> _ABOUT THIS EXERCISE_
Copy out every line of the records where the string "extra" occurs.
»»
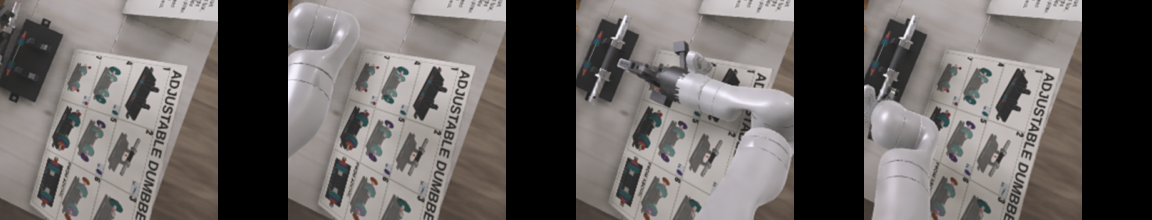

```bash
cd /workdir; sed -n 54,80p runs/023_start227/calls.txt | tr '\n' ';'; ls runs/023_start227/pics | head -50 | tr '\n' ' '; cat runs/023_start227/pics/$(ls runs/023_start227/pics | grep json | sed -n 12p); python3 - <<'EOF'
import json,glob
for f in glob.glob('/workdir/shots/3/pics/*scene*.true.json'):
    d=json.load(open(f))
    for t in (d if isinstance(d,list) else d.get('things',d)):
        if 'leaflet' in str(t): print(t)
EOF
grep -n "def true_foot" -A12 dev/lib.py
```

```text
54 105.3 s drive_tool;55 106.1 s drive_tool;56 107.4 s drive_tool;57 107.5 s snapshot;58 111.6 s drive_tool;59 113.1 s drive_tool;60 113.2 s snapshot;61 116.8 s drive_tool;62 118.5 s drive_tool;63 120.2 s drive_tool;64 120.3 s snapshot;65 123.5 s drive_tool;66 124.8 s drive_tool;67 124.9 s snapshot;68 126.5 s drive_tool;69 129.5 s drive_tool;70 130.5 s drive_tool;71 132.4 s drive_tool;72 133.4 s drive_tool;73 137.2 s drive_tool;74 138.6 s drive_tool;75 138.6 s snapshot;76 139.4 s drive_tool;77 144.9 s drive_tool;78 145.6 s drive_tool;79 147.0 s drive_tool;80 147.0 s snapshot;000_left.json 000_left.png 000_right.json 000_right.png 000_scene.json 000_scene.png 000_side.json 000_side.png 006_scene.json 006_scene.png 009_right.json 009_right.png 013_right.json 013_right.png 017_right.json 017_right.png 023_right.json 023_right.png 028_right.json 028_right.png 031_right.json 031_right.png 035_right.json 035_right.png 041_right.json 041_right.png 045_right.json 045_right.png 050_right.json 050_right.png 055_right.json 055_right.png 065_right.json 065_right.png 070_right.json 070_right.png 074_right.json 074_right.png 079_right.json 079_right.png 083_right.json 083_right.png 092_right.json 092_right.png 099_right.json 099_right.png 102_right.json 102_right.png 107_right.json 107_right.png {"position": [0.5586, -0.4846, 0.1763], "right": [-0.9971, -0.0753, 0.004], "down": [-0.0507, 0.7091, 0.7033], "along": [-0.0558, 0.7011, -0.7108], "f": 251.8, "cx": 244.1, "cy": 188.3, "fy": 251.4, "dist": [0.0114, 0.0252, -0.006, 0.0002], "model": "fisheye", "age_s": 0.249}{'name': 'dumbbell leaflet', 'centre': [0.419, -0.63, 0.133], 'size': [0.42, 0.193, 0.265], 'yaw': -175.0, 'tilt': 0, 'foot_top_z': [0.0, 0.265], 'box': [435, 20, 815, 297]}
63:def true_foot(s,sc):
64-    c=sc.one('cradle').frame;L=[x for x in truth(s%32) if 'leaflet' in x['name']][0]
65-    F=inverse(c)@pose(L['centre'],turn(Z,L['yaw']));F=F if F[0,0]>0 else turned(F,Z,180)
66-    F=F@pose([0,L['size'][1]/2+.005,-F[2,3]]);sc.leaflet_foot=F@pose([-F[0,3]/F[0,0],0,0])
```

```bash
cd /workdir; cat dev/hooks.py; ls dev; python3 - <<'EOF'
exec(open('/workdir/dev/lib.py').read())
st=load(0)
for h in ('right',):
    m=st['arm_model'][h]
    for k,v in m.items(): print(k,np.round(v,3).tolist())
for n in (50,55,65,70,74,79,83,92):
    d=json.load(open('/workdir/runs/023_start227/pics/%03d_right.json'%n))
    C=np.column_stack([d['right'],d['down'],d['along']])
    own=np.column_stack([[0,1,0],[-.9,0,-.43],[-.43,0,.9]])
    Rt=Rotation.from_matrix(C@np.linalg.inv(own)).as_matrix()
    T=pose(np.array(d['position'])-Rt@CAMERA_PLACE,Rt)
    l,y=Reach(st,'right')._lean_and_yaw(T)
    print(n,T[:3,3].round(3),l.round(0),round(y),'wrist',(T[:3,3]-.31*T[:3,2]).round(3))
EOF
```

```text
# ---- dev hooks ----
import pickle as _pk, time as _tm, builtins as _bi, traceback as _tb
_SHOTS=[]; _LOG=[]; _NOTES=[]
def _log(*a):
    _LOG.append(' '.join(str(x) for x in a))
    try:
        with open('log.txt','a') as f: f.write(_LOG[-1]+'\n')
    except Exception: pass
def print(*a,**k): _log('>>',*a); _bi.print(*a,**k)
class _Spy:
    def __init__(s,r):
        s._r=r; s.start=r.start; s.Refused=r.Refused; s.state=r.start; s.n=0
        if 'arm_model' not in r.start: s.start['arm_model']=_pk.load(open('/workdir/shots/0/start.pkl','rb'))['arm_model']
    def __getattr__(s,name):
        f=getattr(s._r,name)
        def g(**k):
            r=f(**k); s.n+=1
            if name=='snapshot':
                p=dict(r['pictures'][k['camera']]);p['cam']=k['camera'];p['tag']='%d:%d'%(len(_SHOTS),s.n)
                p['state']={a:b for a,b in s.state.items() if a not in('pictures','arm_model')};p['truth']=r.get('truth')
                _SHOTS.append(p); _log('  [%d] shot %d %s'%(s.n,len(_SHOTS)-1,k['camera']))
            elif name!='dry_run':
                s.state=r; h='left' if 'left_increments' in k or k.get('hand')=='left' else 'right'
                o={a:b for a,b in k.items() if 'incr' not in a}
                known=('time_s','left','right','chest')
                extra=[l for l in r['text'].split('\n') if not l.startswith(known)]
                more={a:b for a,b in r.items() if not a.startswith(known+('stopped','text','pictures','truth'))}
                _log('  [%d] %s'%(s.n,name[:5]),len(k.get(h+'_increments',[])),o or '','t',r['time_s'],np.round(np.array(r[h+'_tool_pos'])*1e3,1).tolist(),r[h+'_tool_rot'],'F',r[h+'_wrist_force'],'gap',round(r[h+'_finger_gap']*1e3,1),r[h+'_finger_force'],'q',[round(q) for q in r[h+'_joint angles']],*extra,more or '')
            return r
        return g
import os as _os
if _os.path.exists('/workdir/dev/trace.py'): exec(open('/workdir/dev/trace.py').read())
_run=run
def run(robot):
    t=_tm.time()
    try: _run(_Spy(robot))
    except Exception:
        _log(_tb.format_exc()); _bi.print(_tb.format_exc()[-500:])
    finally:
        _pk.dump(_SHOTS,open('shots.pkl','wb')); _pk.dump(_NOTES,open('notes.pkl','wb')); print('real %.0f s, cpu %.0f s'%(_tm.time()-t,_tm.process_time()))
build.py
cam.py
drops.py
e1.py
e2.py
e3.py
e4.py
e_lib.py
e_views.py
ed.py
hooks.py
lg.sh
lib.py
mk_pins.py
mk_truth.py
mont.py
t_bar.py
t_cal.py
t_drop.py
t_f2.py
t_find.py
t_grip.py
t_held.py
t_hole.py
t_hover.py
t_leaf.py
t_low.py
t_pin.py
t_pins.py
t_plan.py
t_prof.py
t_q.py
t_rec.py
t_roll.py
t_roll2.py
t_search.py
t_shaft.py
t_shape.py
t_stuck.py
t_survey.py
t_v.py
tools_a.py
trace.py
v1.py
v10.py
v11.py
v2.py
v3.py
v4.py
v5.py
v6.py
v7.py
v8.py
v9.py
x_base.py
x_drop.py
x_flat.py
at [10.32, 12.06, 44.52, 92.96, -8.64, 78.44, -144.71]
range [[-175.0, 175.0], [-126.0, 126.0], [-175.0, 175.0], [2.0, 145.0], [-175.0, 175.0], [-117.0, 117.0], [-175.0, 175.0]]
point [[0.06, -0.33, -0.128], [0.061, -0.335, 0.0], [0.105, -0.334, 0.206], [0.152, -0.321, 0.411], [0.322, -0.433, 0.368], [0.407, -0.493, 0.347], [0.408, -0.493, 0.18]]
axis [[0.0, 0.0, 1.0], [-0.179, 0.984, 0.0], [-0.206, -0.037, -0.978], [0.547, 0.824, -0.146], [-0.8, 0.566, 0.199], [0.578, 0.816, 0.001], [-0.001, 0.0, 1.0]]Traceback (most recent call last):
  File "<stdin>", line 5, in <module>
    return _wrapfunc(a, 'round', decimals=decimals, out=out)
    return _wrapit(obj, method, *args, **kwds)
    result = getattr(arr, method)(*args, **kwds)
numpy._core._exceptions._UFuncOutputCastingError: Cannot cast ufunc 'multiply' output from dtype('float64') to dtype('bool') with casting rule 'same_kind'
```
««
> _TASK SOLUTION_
                extra=[l for l in r['text'].split('\n') if not l.startswith(known)]
                _log('  [%d] %s'%(s.n,name[:5]),len(k.get(h+'_increments',[])),o or '','t',r['time_s'],np.round(np.array(r[h+'_tool_pos'])*1e3,1).tolist(),r[h+'_tool_rot'],'F',r[h+'_wrist_force'],'gap',round(r[h+'_finger_gap']*1e3,1),r[h+'_finger_force'],'q',[round(q) for q in r[h+'_joint angles']],*extra,more or '')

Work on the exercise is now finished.